Dato che, tra l'altro, non è che fossi realmente molto in grado di gestire la situazione con raziocinio, l'idea di trovarmi solo con quella ragazza per poco più di venti secondi mi portava a desiderare ancora ed ancora di elencarle tutta la lista, che avevo accuratamente imparato a memoria, dei problemi che avevo per farla scappare alla velocità della luce prima che per lei fosse troppo tardi. Lo stesso raziocinio, forse, mi impedì di farlo - o forse qualche altra parte del corpo in disuso da troppo tempo. "Per le sigarette forse non posso aiutarti" perché, effettivamente, non le avevo e non potevo realmente materializzarle "però il latte ed il bollitore so dove sono e posso prepararli, se... se ti va"
Ma certo che le va, cretino. Te l'ha chiesto lei.

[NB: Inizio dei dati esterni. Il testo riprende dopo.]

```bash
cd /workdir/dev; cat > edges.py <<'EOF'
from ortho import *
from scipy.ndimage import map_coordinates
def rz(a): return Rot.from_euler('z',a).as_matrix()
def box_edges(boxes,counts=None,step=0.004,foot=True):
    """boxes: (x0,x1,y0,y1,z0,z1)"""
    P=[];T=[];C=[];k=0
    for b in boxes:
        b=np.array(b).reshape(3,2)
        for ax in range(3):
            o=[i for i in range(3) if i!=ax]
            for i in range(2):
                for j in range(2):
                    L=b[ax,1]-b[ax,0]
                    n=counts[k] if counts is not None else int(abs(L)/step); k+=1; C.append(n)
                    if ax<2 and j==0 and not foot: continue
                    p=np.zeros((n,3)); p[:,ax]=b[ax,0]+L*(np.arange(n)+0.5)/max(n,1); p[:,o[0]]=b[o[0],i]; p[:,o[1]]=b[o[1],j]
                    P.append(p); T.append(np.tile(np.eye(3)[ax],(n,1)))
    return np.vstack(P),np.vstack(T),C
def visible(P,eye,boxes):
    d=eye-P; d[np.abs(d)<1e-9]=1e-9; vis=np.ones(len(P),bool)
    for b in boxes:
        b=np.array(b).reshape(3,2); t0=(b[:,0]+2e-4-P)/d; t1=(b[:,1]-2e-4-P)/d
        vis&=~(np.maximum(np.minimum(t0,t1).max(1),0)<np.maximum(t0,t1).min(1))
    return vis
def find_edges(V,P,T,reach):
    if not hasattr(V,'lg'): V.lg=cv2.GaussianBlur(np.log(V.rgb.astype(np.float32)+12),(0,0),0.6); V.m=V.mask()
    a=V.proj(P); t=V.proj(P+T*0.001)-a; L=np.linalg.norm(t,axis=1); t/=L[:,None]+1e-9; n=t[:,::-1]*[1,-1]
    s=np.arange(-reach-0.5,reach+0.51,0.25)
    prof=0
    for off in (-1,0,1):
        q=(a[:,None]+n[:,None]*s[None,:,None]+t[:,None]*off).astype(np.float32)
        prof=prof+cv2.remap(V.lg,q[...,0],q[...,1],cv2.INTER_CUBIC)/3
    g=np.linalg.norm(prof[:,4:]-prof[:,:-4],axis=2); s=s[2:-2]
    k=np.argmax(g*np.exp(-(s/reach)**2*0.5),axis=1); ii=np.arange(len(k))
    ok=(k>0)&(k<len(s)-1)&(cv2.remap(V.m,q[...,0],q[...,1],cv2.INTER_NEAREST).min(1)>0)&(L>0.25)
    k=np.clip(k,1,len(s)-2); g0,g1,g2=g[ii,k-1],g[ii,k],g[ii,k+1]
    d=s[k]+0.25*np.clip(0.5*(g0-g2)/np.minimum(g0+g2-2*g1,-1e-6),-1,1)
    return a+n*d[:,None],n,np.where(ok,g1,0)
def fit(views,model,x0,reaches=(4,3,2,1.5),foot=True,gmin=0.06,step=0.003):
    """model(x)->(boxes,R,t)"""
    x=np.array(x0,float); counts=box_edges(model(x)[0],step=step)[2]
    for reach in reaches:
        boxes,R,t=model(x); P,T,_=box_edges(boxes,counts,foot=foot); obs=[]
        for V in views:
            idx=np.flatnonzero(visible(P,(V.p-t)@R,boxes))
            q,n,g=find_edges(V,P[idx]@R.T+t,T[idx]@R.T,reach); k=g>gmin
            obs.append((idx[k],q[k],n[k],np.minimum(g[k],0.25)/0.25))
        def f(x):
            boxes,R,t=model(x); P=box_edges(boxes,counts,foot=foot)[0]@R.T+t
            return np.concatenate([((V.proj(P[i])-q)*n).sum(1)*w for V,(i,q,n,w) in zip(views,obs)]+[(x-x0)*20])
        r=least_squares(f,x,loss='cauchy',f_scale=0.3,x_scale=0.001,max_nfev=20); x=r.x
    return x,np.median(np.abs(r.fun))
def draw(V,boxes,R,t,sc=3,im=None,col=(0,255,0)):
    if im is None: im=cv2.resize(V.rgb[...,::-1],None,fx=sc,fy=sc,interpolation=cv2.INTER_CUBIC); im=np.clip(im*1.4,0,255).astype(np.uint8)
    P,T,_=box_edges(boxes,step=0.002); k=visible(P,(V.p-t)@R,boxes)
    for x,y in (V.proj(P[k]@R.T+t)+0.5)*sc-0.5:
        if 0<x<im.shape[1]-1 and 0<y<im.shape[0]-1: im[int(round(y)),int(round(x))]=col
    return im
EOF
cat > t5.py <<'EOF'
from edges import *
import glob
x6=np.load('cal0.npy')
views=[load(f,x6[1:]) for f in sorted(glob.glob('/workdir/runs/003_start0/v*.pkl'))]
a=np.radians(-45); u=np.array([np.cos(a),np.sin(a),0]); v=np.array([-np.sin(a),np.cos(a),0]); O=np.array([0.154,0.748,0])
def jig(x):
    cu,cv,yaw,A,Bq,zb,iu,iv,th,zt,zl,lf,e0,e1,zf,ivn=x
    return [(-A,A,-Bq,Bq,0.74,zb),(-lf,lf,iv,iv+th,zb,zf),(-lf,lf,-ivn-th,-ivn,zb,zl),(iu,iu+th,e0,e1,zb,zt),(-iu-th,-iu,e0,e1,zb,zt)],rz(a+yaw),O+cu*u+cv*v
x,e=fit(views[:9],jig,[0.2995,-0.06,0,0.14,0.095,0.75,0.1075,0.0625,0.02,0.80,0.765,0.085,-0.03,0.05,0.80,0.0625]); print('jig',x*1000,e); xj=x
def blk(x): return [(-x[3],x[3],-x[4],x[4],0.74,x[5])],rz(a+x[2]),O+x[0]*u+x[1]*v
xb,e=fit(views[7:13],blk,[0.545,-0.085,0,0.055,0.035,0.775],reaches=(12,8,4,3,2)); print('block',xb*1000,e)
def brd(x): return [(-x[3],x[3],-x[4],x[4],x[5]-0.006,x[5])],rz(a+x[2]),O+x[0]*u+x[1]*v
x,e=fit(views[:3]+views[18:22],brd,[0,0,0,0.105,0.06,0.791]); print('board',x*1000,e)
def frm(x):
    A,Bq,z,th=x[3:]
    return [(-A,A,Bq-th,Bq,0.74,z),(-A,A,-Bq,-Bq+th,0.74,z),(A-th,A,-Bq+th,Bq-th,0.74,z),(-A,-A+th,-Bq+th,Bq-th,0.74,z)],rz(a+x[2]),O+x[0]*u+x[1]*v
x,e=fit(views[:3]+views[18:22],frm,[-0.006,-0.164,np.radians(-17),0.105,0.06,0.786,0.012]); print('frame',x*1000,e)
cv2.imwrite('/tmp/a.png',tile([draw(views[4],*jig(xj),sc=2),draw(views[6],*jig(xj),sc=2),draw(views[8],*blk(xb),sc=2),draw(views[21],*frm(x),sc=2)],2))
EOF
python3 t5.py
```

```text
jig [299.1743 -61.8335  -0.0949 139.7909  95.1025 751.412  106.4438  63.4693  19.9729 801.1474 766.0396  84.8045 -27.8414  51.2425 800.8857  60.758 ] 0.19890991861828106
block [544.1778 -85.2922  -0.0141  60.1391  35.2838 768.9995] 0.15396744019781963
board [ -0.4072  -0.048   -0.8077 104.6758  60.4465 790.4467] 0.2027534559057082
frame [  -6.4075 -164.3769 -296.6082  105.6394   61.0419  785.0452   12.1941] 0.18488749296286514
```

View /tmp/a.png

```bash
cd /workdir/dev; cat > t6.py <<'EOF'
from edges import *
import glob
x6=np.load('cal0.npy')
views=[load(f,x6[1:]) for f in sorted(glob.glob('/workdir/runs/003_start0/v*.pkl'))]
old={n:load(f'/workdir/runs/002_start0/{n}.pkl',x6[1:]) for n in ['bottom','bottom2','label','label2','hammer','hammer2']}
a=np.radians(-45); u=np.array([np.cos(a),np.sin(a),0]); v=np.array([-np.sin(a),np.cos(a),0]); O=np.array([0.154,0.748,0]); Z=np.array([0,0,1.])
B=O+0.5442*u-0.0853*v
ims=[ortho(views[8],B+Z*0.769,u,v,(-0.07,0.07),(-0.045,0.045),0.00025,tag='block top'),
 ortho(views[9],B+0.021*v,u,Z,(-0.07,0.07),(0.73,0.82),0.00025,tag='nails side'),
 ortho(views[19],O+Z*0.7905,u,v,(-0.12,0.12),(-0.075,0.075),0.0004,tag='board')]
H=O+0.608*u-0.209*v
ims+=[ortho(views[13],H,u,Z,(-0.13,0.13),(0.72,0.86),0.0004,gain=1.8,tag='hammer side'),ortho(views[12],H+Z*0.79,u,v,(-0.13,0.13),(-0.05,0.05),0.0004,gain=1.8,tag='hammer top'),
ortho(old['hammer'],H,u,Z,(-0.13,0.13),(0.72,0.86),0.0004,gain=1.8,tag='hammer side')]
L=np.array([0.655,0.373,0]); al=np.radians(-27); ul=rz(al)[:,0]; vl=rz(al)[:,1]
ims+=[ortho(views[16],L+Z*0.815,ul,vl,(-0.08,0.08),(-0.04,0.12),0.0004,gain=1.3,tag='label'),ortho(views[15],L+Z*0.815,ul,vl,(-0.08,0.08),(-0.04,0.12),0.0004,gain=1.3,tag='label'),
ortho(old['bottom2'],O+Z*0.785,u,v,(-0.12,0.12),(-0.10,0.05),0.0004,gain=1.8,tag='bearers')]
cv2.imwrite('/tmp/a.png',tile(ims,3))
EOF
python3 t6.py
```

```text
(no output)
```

Per un secondo ascoltai le sue parole con effettiva distrazione, pensavo rapidamente a dove fossero collocate le cose che ci servivano: il bollitore nello stipetto a destra, il latte nell'anta del frigo. Insomma, tutte cose che non dovevano essere così difficili da ricordare, ma che in quel momento mi sembravano macigni insopportabili, ricordi confusi, memorie contorte. In quel momento, poi, tra l'altro, l'unico pensiero che mi venne alla mente fu il motivo per il quale quella ragazza era lì. Poi, bastarono quelle due parole genitore e single che mi portarono alla mente tutta una serie di ricordi legati al gruppo precedente al mio, nel quale ricordavo perfettamente signore di varia età e foto di bambini appese nella stanza. In un attimo, un brivido mi percorse la schiena.
Bambini.
Non che non mi piacessero, ma già mi facevano paura gli adulti, immaginarsi i bambini che non erano controllabili in alcun modo.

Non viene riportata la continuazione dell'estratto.